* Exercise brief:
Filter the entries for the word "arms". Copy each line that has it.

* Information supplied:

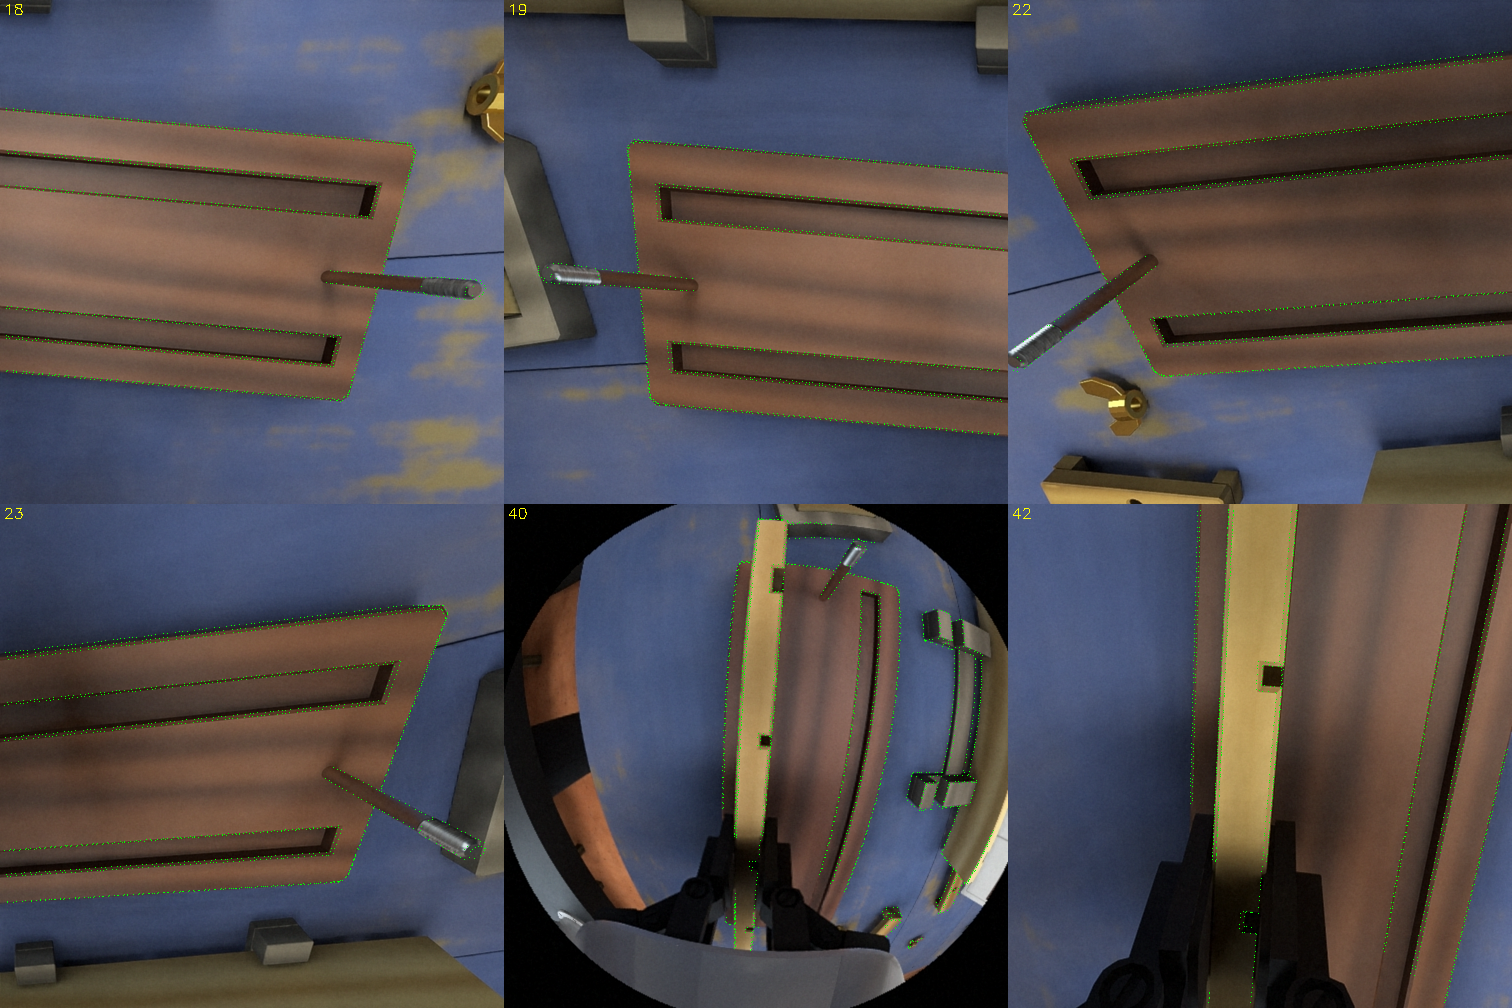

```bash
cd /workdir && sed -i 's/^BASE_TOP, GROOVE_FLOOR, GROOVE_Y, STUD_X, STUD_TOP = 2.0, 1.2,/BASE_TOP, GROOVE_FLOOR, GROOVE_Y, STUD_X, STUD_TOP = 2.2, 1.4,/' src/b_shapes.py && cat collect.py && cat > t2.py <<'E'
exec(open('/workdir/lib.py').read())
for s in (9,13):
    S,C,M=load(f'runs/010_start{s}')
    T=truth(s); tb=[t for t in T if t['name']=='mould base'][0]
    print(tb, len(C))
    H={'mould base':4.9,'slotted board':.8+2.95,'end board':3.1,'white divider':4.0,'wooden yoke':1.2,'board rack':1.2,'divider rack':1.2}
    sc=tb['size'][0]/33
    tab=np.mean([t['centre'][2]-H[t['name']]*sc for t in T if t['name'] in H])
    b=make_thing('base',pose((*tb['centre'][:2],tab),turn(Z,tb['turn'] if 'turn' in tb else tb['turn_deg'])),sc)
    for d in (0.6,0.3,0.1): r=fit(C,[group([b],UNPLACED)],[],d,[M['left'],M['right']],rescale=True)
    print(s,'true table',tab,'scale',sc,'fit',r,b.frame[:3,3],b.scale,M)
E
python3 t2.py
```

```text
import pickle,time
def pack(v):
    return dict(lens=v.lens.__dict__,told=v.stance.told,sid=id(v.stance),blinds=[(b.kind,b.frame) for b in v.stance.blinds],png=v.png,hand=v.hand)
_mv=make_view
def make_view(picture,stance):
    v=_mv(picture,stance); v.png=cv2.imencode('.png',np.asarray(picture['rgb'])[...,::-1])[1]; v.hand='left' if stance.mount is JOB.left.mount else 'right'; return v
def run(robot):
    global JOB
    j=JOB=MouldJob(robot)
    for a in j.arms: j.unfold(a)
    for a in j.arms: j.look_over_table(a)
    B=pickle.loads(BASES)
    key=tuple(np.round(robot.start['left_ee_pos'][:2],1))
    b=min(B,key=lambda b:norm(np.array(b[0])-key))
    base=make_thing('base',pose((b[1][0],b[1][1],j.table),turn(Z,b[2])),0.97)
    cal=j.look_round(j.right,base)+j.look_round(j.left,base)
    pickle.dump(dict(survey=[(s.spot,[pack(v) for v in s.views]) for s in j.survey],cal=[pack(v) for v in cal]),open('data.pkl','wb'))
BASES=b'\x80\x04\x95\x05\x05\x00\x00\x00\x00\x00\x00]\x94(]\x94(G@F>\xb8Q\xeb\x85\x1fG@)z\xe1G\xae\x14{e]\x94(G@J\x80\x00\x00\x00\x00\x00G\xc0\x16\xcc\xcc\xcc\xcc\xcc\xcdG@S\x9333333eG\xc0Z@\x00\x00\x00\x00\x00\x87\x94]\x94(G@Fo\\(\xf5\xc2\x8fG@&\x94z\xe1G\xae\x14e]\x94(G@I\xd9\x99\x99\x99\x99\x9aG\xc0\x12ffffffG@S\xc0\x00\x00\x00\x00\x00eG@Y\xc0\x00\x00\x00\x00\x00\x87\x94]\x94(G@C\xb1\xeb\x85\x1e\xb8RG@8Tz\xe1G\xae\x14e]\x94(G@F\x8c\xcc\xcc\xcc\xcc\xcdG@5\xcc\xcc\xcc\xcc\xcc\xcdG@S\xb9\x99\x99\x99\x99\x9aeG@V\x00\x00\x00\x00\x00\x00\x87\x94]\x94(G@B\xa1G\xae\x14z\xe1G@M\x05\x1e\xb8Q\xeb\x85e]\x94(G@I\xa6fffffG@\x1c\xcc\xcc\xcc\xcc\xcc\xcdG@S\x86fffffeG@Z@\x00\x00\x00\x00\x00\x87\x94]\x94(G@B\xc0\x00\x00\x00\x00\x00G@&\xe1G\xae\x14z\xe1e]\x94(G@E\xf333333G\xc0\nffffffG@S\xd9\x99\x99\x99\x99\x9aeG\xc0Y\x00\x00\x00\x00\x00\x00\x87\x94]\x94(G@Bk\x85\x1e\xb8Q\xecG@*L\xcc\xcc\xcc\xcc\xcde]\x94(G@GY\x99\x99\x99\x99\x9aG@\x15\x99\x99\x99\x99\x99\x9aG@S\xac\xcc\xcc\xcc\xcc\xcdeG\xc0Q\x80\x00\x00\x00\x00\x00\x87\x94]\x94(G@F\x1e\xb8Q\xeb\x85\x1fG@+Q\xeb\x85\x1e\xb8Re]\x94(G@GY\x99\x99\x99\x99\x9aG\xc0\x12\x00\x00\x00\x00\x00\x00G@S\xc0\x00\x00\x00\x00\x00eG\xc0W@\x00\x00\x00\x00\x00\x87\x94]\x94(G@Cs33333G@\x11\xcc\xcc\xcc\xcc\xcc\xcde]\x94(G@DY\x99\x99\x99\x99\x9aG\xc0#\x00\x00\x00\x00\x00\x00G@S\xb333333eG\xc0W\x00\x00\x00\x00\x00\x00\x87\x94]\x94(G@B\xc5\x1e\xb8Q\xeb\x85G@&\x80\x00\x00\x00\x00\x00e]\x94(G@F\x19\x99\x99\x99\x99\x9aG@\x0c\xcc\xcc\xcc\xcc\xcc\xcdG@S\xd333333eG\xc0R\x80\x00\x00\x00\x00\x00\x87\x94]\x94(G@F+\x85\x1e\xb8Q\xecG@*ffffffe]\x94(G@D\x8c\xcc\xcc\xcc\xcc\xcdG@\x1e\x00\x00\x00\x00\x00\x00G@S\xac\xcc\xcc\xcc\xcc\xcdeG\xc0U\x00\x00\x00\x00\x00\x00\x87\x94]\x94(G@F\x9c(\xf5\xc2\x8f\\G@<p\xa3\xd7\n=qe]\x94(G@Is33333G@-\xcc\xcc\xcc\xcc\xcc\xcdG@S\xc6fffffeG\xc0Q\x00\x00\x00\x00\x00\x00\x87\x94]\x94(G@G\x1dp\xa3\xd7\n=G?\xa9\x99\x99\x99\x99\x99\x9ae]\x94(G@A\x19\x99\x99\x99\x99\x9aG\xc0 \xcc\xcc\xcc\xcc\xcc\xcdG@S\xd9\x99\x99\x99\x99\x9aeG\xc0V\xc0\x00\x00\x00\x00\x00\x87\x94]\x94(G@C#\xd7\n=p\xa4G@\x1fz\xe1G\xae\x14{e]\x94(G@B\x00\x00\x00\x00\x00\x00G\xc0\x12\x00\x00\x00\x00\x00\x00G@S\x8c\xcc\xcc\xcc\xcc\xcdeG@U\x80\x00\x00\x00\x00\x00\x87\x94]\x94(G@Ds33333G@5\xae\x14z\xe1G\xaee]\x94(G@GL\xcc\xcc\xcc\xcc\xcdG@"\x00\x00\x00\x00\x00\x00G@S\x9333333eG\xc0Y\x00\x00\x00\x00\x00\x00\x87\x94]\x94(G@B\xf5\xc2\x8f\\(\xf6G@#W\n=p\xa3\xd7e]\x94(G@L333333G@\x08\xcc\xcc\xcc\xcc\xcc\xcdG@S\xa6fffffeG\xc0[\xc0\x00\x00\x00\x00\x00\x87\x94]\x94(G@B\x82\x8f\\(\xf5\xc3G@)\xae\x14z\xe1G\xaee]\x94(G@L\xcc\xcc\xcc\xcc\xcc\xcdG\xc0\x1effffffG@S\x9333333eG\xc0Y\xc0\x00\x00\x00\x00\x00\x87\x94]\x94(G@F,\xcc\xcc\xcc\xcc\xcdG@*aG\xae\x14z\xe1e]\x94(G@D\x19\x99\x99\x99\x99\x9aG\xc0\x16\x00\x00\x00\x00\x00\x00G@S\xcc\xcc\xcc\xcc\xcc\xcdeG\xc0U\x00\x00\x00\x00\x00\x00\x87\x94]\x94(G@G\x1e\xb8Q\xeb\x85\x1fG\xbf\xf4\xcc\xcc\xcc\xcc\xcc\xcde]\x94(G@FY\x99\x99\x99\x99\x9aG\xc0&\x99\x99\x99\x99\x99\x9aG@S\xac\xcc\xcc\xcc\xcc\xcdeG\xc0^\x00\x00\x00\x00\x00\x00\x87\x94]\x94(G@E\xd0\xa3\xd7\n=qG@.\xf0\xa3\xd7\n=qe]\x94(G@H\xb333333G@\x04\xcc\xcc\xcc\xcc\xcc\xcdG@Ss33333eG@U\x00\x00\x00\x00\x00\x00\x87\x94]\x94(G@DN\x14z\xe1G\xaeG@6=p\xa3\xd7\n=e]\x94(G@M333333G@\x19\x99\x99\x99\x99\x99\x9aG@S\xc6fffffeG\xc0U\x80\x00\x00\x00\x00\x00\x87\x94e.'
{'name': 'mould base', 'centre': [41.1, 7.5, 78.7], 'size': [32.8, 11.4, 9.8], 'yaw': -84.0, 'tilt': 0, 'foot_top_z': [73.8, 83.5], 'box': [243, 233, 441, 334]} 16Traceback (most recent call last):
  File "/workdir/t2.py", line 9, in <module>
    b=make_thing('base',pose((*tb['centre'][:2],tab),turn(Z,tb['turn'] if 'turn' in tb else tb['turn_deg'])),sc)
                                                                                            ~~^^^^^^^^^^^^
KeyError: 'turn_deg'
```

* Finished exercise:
    for a in j.arms: j.unfold(a)
    for a in j.arms: j.look_over_table(a)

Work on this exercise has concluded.